Juan Felipe Herrera photo

Juan Felipe Herrera

Juan Felipe Herrera is the only son of Lucha Quintana and Felipe Emilio Herrera; the three were campesinos living from crop to crop on the roads of the San Joaquín Valley, Southern California and the Salinas Valley. Herrera's experiences as the child of migrant farmers have strongly shaped his work, such as the children's book Calling the Doves, which won the Ezra Jack Keats award in 1997. He is a poet, performer, writer, cartoonist, teacher, and activist who draws from real life experiences as well as years of education to inform his work. Community and art has always been part of what has driven Herrera, beginning in the mid-seventies, when he was director of the Centro Cultural de la Raza, an occupied water tank in Balboa Park converted into an arts space for the community.

Herrera’s publications include fourteen collections of poetry, prose, short stories, young adult novels and picture books for children in the last decade with twenty-one books in total.

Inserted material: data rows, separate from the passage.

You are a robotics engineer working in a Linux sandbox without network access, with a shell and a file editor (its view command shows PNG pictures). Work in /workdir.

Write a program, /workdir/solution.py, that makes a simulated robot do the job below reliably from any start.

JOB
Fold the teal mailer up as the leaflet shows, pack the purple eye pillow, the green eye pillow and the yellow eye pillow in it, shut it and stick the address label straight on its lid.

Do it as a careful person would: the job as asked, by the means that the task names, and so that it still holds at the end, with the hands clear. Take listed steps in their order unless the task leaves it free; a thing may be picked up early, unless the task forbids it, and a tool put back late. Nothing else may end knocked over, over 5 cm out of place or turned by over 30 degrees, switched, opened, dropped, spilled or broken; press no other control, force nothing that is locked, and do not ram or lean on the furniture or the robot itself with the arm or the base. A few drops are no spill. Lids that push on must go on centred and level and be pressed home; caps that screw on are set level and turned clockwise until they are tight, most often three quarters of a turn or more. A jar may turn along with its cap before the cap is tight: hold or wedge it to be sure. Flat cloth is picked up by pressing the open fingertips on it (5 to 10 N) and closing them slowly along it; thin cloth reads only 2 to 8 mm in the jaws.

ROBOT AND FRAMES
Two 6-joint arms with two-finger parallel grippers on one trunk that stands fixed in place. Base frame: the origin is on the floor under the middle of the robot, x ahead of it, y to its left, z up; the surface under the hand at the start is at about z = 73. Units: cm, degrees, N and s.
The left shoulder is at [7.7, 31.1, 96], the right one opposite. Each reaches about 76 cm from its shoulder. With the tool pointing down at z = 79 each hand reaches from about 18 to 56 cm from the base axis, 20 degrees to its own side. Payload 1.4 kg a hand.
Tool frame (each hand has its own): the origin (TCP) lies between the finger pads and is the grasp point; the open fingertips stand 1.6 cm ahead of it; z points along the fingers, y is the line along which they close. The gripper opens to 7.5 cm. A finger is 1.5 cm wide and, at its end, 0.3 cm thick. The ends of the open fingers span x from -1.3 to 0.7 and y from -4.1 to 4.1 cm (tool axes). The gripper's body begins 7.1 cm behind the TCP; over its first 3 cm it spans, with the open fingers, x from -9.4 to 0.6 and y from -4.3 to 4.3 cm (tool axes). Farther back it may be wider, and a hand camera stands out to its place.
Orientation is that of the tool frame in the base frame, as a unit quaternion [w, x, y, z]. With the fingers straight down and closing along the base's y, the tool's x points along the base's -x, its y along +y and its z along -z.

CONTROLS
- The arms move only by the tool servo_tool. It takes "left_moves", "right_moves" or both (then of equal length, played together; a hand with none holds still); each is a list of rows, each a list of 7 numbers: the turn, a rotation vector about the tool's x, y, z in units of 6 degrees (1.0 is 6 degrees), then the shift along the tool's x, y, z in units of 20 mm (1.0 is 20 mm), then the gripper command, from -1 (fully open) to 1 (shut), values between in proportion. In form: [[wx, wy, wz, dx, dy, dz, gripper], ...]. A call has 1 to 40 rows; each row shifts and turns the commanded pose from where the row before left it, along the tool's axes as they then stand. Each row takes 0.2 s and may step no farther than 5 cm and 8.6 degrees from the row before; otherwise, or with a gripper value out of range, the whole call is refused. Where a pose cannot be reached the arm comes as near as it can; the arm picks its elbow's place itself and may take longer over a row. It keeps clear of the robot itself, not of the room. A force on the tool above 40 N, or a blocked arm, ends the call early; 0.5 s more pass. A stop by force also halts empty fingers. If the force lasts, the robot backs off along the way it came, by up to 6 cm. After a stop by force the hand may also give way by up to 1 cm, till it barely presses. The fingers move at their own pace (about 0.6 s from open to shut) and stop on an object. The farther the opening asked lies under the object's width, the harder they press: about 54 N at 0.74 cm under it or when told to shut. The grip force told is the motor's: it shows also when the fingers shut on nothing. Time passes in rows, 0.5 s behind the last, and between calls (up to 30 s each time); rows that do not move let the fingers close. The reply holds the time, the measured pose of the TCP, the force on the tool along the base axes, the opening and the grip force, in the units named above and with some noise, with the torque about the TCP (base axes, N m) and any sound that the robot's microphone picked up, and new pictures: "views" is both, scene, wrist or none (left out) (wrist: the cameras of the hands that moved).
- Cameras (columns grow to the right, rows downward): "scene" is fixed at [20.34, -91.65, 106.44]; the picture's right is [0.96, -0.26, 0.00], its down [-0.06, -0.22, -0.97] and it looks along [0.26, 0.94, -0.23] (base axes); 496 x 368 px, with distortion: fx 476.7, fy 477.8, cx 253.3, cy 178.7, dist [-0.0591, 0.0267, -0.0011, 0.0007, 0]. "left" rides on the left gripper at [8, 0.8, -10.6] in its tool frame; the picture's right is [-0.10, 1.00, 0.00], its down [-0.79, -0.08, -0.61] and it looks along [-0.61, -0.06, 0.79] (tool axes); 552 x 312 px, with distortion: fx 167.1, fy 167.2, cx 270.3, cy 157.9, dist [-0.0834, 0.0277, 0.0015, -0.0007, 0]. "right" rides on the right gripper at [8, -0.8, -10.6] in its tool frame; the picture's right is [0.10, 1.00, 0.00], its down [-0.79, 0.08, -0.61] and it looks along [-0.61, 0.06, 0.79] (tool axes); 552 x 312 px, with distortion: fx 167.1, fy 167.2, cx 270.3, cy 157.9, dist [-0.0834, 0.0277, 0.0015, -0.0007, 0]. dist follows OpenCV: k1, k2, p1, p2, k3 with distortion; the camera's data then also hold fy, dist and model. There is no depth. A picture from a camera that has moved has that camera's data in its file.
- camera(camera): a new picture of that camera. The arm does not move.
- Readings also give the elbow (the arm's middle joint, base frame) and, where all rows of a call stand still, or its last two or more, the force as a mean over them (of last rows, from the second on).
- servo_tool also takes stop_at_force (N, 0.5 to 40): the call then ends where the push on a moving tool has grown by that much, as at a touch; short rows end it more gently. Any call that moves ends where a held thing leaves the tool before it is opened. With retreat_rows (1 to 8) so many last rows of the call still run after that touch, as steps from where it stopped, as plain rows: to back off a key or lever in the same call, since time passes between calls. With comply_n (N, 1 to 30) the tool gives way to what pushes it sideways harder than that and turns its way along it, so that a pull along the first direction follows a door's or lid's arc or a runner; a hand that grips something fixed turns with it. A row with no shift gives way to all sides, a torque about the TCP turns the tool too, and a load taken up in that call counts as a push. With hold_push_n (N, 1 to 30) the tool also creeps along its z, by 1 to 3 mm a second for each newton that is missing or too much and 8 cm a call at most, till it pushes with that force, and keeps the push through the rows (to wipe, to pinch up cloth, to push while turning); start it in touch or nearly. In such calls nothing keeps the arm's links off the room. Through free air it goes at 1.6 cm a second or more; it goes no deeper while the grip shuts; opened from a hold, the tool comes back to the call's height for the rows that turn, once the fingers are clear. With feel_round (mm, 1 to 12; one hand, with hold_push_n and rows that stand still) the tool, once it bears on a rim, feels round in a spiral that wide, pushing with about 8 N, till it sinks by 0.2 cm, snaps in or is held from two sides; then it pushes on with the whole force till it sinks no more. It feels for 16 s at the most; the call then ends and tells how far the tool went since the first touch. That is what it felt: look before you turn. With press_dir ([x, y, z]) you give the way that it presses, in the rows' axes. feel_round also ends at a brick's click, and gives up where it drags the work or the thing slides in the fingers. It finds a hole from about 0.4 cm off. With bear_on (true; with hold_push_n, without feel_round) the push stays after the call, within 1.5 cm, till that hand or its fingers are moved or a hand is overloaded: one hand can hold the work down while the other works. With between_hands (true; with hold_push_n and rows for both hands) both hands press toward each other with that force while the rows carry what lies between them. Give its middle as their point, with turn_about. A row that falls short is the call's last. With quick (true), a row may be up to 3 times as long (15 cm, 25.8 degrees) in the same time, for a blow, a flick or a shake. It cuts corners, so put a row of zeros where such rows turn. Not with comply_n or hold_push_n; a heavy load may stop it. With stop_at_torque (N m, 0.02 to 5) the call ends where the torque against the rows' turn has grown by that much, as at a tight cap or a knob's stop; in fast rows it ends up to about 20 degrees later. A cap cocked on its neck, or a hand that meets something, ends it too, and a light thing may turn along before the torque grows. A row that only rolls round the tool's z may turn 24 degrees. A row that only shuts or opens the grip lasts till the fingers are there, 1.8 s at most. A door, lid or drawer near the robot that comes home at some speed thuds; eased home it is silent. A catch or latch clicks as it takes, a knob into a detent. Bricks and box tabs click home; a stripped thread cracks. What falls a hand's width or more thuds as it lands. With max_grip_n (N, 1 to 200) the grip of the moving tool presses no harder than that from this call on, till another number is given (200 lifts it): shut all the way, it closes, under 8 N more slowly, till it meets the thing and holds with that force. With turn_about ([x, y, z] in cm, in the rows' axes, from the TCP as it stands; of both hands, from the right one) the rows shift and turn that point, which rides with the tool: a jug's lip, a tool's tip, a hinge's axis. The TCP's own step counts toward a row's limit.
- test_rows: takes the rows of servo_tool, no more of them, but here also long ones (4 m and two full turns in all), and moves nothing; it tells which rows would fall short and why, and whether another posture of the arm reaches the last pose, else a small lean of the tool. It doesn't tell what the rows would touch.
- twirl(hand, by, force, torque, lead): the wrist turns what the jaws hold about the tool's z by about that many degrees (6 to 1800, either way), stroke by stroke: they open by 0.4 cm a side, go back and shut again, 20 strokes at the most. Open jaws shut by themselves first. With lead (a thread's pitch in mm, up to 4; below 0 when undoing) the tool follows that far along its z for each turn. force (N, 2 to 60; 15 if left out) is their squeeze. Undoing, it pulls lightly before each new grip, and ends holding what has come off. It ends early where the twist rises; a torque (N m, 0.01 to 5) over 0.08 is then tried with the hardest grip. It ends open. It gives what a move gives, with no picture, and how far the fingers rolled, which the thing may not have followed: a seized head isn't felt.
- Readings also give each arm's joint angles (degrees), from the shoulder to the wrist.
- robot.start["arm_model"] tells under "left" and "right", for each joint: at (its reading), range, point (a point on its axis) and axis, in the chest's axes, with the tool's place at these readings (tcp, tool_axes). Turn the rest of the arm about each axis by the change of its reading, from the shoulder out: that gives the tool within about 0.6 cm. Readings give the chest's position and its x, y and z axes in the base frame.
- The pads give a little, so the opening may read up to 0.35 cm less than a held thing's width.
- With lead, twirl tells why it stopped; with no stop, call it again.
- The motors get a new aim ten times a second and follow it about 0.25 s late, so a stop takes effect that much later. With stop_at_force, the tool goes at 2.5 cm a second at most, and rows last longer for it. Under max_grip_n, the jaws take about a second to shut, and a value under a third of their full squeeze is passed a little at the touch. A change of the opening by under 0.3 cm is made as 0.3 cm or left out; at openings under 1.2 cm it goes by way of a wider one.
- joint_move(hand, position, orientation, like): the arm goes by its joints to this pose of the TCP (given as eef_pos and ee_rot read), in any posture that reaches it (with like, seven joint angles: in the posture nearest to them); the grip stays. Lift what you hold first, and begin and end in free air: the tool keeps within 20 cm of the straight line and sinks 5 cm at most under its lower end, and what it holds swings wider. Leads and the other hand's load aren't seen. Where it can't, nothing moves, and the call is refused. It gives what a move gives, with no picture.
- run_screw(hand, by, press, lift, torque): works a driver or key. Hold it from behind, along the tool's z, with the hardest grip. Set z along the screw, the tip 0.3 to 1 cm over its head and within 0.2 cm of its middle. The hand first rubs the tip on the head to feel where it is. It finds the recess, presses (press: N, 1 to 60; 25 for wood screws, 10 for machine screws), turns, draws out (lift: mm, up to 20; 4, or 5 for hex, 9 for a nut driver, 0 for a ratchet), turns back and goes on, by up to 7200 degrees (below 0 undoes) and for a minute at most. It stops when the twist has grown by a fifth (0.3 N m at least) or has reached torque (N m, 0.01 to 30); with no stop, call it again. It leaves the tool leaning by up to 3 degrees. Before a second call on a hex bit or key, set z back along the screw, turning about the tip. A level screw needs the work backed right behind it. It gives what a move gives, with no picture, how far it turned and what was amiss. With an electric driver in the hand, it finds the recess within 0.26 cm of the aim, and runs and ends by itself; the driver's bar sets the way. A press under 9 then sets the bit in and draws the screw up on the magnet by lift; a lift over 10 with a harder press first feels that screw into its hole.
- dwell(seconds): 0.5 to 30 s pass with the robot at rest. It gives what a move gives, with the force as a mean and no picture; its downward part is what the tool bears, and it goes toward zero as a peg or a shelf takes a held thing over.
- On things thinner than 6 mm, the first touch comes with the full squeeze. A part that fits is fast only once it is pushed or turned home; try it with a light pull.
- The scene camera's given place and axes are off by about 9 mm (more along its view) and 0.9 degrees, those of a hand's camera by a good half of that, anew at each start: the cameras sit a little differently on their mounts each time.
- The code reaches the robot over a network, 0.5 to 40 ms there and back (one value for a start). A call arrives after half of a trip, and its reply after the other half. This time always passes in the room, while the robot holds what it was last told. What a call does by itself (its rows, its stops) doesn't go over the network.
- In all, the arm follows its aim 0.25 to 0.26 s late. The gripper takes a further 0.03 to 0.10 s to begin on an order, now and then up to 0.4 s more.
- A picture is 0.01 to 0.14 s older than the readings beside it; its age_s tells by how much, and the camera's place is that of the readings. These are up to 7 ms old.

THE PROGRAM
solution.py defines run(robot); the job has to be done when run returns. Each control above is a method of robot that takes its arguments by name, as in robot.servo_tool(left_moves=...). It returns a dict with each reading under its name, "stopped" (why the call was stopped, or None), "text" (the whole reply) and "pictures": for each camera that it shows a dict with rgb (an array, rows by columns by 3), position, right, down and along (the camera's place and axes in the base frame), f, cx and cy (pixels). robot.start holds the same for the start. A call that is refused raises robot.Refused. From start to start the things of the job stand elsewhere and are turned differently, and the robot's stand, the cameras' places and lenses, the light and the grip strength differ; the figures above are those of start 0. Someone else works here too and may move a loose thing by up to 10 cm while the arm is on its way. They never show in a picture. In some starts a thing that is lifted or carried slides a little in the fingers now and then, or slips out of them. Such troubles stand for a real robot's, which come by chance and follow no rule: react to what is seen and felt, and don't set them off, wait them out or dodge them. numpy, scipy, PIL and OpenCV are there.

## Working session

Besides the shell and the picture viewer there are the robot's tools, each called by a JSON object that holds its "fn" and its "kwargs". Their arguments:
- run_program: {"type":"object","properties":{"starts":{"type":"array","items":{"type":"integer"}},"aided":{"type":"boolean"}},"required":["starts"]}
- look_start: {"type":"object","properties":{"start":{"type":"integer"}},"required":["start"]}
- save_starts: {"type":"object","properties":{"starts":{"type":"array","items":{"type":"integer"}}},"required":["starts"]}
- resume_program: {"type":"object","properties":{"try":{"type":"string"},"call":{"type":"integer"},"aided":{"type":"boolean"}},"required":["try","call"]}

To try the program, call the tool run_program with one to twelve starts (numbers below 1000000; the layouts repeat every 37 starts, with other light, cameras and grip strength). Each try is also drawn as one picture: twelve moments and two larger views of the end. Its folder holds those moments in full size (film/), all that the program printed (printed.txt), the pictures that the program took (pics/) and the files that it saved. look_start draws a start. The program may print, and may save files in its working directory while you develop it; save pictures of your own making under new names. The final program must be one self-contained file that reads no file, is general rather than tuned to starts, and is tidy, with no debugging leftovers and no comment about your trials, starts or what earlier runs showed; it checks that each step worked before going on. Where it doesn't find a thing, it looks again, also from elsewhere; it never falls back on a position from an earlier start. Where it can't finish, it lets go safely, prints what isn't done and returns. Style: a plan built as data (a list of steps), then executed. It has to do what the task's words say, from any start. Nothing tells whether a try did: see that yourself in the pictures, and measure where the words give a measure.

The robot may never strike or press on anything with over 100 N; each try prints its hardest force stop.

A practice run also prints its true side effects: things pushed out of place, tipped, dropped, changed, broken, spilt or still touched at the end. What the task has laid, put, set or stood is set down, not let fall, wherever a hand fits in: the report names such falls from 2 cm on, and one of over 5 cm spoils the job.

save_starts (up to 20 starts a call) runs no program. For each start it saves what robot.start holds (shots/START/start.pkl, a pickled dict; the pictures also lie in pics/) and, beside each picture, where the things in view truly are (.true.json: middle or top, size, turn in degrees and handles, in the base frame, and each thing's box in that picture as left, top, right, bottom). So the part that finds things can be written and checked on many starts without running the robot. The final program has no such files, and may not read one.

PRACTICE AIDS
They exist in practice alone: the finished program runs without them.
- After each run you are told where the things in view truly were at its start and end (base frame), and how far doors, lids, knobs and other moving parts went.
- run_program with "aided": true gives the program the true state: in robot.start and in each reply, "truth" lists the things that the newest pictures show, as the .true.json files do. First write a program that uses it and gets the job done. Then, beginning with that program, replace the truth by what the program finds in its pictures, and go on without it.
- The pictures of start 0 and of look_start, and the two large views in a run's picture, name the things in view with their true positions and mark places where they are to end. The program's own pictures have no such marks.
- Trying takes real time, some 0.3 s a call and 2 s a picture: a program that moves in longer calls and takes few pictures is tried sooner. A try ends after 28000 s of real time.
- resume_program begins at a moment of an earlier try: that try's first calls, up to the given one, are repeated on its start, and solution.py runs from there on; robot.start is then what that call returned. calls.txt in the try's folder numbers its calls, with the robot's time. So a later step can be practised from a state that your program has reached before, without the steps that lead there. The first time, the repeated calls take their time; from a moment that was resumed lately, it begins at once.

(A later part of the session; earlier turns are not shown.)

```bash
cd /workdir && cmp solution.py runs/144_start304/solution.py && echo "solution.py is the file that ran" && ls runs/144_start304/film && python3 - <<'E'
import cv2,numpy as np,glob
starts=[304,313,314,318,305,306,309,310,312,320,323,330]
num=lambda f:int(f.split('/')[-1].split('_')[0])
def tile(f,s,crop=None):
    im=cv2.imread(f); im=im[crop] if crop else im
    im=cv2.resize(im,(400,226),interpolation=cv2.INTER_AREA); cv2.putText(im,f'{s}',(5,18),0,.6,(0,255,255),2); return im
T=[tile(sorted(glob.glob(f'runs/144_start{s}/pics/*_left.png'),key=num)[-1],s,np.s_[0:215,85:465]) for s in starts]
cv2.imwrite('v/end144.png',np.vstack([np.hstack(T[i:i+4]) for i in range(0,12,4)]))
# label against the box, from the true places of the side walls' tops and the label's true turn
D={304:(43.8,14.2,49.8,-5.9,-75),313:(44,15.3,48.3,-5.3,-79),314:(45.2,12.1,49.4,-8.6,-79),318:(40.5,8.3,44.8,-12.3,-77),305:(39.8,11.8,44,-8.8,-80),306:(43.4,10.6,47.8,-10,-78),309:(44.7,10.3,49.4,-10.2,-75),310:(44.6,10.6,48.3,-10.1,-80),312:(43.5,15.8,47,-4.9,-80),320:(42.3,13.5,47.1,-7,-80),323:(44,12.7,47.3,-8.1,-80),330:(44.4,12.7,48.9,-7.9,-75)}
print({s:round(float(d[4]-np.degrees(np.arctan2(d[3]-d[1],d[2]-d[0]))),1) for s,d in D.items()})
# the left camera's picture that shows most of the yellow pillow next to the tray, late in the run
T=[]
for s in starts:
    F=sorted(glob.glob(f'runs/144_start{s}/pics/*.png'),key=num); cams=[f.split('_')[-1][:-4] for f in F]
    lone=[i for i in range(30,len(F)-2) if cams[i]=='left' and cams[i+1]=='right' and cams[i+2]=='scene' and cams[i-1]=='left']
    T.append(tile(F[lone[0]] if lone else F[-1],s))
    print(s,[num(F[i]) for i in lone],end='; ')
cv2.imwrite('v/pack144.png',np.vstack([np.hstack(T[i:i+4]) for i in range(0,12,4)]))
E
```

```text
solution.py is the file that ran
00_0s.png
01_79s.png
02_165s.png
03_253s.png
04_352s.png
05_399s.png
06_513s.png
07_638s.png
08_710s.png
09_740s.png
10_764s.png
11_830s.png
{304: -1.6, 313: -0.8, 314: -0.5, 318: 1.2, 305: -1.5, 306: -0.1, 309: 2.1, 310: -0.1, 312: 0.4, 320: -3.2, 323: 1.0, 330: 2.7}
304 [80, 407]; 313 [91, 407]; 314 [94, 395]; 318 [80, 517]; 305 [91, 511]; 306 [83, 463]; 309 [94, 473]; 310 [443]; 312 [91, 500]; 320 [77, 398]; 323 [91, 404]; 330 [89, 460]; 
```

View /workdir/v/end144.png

“Your friends, and your associates, and the people around you, and the environment that you live in, and the speakers around you - the speakers around you - and the communicators around you, are the poetry makers.If your mother tells you stories, she is a poetry maker.If your father says stories, he is a poetry maker.If your grandma tells you stories, she is a poetry maker.And that’s who forms our poetics.”